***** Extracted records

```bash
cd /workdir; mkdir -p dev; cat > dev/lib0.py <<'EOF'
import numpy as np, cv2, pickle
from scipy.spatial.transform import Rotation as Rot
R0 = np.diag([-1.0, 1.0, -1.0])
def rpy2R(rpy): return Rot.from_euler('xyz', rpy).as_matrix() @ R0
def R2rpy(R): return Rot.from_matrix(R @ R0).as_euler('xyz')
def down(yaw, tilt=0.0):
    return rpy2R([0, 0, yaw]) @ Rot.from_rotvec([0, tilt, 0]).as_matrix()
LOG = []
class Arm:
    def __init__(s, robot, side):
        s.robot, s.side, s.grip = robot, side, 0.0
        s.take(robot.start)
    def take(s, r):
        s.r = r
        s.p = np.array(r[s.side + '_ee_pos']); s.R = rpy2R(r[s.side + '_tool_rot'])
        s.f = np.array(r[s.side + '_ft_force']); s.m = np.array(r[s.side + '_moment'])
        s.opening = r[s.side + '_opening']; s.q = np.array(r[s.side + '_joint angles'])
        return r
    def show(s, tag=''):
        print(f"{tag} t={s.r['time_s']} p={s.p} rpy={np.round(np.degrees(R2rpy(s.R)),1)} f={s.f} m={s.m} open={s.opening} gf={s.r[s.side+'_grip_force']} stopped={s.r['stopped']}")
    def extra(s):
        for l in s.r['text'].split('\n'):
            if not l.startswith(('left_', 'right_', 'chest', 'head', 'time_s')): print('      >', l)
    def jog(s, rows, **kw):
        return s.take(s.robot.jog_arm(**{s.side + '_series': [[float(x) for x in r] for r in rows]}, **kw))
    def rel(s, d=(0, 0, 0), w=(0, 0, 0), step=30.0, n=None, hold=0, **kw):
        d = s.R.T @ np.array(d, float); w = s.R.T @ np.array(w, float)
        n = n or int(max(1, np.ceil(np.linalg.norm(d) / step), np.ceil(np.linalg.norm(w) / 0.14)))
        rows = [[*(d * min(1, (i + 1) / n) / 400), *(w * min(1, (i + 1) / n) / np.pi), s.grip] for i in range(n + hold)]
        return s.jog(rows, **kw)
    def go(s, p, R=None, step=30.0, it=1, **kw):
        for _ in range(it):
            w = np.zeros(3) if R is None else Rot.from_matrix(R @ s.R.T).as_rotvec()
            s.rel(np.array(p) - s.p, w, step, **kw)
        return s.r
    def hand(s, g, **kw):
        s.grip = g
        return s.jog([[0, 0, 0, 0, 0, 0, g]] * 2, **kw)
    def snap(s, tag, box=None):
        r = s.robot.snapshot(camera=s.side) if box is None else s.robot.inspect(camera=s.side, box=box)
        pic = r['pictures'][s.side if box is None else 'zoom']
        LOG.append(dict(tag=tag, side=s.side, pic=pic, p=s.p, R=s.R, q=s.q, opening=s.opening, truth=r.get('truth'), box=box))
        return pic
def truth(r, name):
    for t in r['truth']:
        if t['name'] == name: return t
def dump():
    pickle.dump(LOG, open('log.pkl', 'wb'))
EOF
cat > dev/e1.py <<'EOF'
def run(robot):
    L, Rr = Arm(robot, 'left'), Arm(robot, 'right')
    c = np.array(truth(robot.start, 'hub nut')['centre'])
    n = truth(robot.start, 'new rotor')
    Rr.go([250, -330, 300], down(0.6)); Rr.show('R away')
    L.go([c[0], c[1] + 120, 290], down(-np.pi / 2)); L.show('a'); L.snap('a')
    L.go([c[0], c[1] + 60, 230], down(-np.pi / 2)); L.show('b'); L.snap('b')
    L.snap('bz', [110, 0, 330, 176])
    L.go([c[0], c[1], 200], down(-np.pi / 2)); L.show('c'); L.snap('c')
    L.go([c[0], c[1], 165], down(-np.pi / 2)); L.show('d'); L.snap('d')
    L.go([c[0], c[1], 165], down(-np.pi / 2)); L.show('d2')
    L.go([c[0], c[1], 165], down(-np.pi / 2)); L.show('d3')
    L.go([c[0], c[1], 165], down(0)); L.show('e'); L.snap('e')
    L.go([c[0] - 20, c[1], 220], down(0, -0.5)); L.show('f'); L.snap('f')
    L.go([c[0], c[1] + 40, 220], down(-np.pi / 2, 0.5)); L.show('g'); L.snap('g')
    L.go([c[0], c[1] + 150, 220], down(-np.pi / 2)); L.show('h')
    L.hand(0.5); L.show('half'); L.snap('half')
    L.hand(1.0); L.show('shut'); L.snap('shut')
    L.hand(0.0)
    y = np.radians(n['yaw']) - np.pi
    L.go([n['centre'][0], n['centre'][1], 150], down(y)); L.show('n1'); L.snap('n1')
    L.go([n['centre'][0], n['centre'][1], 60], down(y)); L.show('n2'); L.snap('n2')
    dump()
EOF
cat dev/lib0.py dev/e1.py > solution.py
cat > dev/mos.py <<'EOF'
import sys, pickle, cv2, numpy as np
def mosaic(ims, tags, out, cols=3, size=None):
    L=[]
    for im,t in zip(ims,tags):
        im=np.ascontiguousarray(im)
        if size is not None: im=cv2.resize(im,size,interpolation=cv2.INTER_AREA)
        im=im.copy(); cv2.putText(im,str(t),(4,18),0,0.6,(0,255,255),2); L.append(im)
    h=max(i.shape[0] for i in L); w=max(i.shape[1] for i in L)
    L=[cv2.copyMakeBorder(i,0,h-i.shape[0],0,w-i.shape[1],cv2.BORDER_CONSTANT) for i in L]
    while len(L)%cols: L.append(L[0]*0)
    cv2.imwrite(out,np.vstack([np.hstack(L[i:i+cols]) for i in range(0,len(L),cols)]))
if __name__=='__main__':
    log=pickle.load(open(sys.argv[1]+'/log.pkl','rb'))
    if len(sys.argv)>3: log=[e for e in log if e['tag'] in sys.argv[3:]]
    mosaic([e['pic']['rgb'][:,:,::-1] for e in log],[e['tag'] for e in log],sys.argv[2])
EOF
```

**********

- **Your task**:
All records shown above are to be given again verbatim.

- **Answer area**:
```bash
cd /workdir; mkdir -p dev; cat > dev/lib0.py <<'EOF'
import numpy as np, cv2, pickle
from scipy.spatial.transform import Rotation as Rot
R0 = np.diag([-1.0, 1.0, -1.0])
def rpy2R(rpy): return Rot.from_euler('xyz', rpy).as_matrix() @ R0
def R2rpy(R): return Rot.from_matrix(R @ R0).as_euler('xyz')
def down(yaw, tilt=0.0):
    return rpy2R([0, 0, yaw]) @ Rot.from_rotvec([0, tilt, 0]).as_matrix()
LOG = []
class Arm:
    def __init__(s, robot, side):
        s.robot, s.side, s.grip = robot, side, 0.0
        s.take(robot.start)
    def take(s, r):
        s.r = r
        s.p = np.array(r[s.side + '_ee_pos']); s.R = rpy2R(r[s.side + '_tool_rot'])
        s.f = np.array(r[s.side + '_ft_force']); s.m = np.array(r[s.side + '_moment'])
        s.opening = r[s.side + '_opening']; s.q = np.array(r[s.side + '_joint angles'])
        return r
    def show(s, tag=''):
        print(f"{tag} t={s.r['time_s']} p={s.p} rpy={np.round(np.degrees(R2rpy(s.R)),1)} f={s.f} m={s.m} open={s.opening} gf={s.r[s.side+'_grip_force']} stopped={s.r['stopped']}")
    def extra(s):
        for l in s.r['text'].split('\n'):
            if not l.startswith(('left_', 'right_', 'chest', 'head', 'time_s')): print('      >', l)
    def jog(s, rows, **kw):
        return s.take(s.robot.jog_arm(**{s.side + '_series': [[float(x) for x in r] for r in rows]}, **kw))
    def rel(s, d=(0, 0, 0), w=(0, 0, 0), step=30.0, n=None, hold=0, **kw):
        d = s.R.T @ np.array(d, float); w = s.R.T @ np.array(w, float)
        n = n or int(max(1, np.ceil(np.linalg.norm(d) / step), np.ceil(np.linalg.norm(w) / 0.14)))
        rows = [[*(d * min(1, (i + 1) / n) / 400), *(w * min(1, (i + 1) / n) / np.pi), s.grip] for i in range(n + hold)]
        return s.jog(rows, **kw)
    def go(s, p, R=None, step=30.0, it=1, **kw):
        for _ in range(it):
            w = np.zeros(3) if R is None else Rot.from_matrix(R @ s.R.T).as_rotvec()
            s.rel(np.array(p) - s.p, w, step, **kw)
        return s.r
    def hand(s, g, **kw):
        s.grip = g
        return s.jog([[0, 0, 0, 0, 0, 0, g]] * 2, **kw)
    def snap(s, tag, box=None):
        r = s.robot.snapshot(camera=s.side) if box is None else s.robot.inspect(camera=s.side, box=box)
        pic = r['pictures'][s.side if box is None else 'zoom']
        LOG.append(dict(tag=tag, side=s.side, pic=pic, p=s.p, R=s.R, q=s.q, opening=s.opening, truth=r.get('truth'), box=box))
        return pic
def truth(r, name):
    for t in r['truth']:
        if t['name'] == name: return t
def dump():
    pickle.dump(LOG, open('log.pkl', 'wb'))
EOF
cat > dev/e1.py <<'EOF'
def run(robot):
    L, Rr = Arm(robot, 'left'), Arm(robot, 'right')
    c = np.array(truth(robot.start, 'hub nut')['centre'])
    n = truth(robot.start, 'new rotor')
    Rr.go([250, -330, 300], down(0.6)); Rr.show('R away')
    L.go([c[0], c[1] + 120, 290], down(-np.pi / 2)); L.show('a'); L.snap('a')
    L.go([c[0], c[1] + 60, 230], down(-np.pi / 2)); L.show('b'); L.snap('b')
    L.snap('bz', [110, 0, 330, 176])
    L.go([c[0], c[1], 200], down(-np.pi / 2)); L.show('c'); L.snap('c')
    L.go([c[0], c[1], 165], down(-np.pi / 2)); L.show('d'); L.snap('d')
    L.go([c[0], c[1], 165], down(-np.pi / 2)); L.show('d2')
    L.go([c[0], c[1], 165], down(-np.pi / 2)); L.show('d3')
    L.go([c[0], c[1], 165], down(0)); L.show('e'); L.snap('e')
    L.go([c[0] - 20, c[1], 220], down(0, -0.5)); L.show('f'); L.snap('f')
    L.go([c[0], c[1] + 40, 220], down(-np.pi / 2, 0.5)); L.show('g'); L.snap('g')
    L.go([c[0], c[1] + 150, 220], down(-np.pi / 2)); L.show('h')
    L.hand(0.5); L.show('half'); L.snap('half')
    L.hand(1.0); L.show('shut'); L.snap('shut')
    L.hand(0.0)
    y = np.radians(n['yaw']) - np.pi
    L.go([n['centre'][0], n['centre'][1], 150], down(y)); L.show('n1'); L.snap('n1')
    L.go([n['centre'][0], n['centre'][1], 60], down(y)); L.show('n2'); L.snap('n2')
    dump()
EOF
cat dev/lib0.py dev/e1.py > solution.py
cat > dev/mos.py <<'EOF'
import sys, pickle, cv2, numpy as np
def mosaic(ims, tags, out, cols=3, size=None):
    L=[]
    for im,t in zip(ims,tags):
        im=np.ascontiguousarray(im)
        if size is not None: im=cv2.resize(im,size,interpolation=cv2.INTER_AREA)
        im=im.copy(); cv2.putText(im,str(t),(4,18),0,0.6,(0,255,255),2); L.append(im)
    h=max(i.shape[0] for i in L); w=max(i.shape[1] for i in L)
    L=[cv2.copyMakeBorder(i,0,h-i.shape[0],0,w-i.shape[1],cv2.BORDER_CONSTANT) for i in L]
    while len(L)%cols: L.append(L[0]*0)
    cv2.imwrite(out,np.vstack([np.hstack(L[i:i+cols]) for i in range(0,len(L),cols)]))
if __name__=='__main__':
    log=pickle.load(open(sys.argv[1]+'/log.pkl','rb'))
    if len(sys.argv)>3: log=[e for e in log if e['tag'] in sys.argv[3:]]
    mosaic([e['pic']['rgb'][:,:,::-1] for e in log],[e['tag'] for e in log],sys.argv[2])
EOF
```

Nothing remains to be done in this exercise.